На склоне лет Фаина Георгиевна, подобно многим пожилым людям, страдала бессонницей. Сна не было всю ночь, он приходил лишь под утро, когда просыпался дом, хлопали двери, начинал шуметь лифт и дети, шумно топоча, сбегали с лестницы, торопясь в школу.
Раневская ждала сна и в то же время боялась его. Боялась сновидений.
Ей снилась Ахматова, худая, одетая в черное, свой любимый цвет. Фаина Георгиевна совершенно не удивилась и не испугалась. Ахматова спросила: «Что было после моей смерти?» Раневская подумала: «А стоит ли говорить ей о стихах, написанных Евтушенко «Памяти Ахматовой», — и решила не говорить.
Во сне ей не было страшно, страх наступал потом, когда она просыпалась. Сама Фаина Георгиевна называла это состояние «нестерпимой мукой». Ее душили боль и горечь утраты.
Следом за Анной Андреевной могла явиться Павла Леонтьевна… Фаина Георгиевна так сильно любила свою «крестную мать в искусстве», что всегда боялась пережить ее, но так уж получилось…

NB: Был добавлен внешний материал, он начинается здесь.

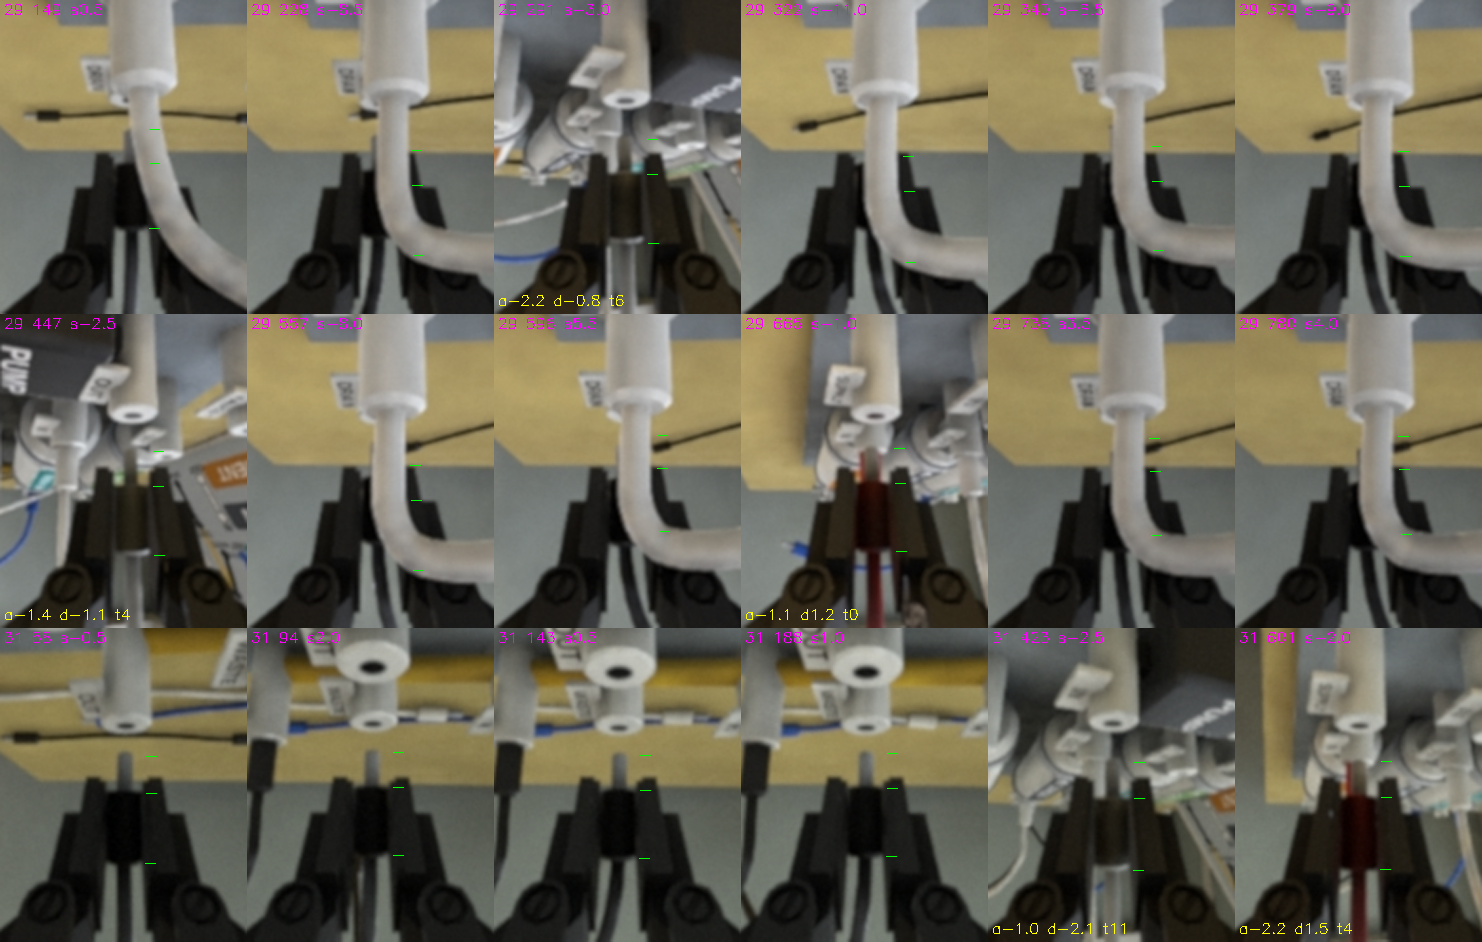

Но — довольно о печальном. Пока еще Фаина Раневская молода, полна сил и энергии, уже — знаменита, уже — узнаваема. О, как эта узнаваемость, оборотная сторона знаменитости, порой досаждала Раневской!
Фаина Георгиевна часто вспоминала об одном курьезном случае из своей ташкентской жизни. Не просто вспоминала, а сделала из него целую трагикомедию, спектакль, искрометное действо, которое с удовольствием разыгрывала впоследствии перед друзьями.
Как-то раз Фаина Георгиевна взялась продать кусок «обувной» кожи. Не для себя, а для кого-то из знакомых. Она не пошла на толкучку, а отправилась в комиссионный магазин, но там у нее кожу не приняли. На выходе из магазина Раневскую остановила какая-то женщина и предложила купить у нее кожу. Не успела сделка совершиться, как появился молодой узбек-милиционер, который отвел незадачливую «спекулянтку» в отделение милиции. Желая сделать вид, что она не арестованная, а просто знакомая милиционера, который, кстати говоря, почти не понимал по-русски, Раневская стала имитировать непринужденную приятельскую беседу, с веселым видом произнося тексты из прежних своих ролей, жестикулируя при этом. Толпа мальчишек (среди которых попадались и взрослые), сопровождавшая Раневскую, весело завопила: «Мулю повели! Смотрите, нашу Мулю ведут в милицию!» «Это ужасно! — восклицала в завершение преисполненная трагизма Фаина Георгиевна. — Народ меня ненавидит!»
Конечно же, она шутила — народ любил актрису Раневскую, и актриса Раневская это знала.
Теперь — о кино.
Оказавшись в Ташкенте, Раневская поддерживала связь с деятелями кинематографа, осевшими как в самом Ташкенте, так и почти рядом — в Алма-Ате.
В то время Сергей Эйзенштейн, выполняя заказ самого Сталина, снимал в Алма-Ате фильм «Иван Грозный», в котором хотел снять и Раневскую.
Совсем недавно Эйзенштейн снял патриотический фильм «Александр Невский». Сталину картина понравилась и он предложил (то есть — приказал) Эйзенштейну приступить к съемкам другого исторического фильма — об Иване Грозном, строившем крепкое «государство Московское», попутно истребляя бояр, которые спали и видели, как бы половчее изменить грозному царю, а то и вовсе сбросить его с трона. Тема борьбы с изменниками была близка и знакома Сталину.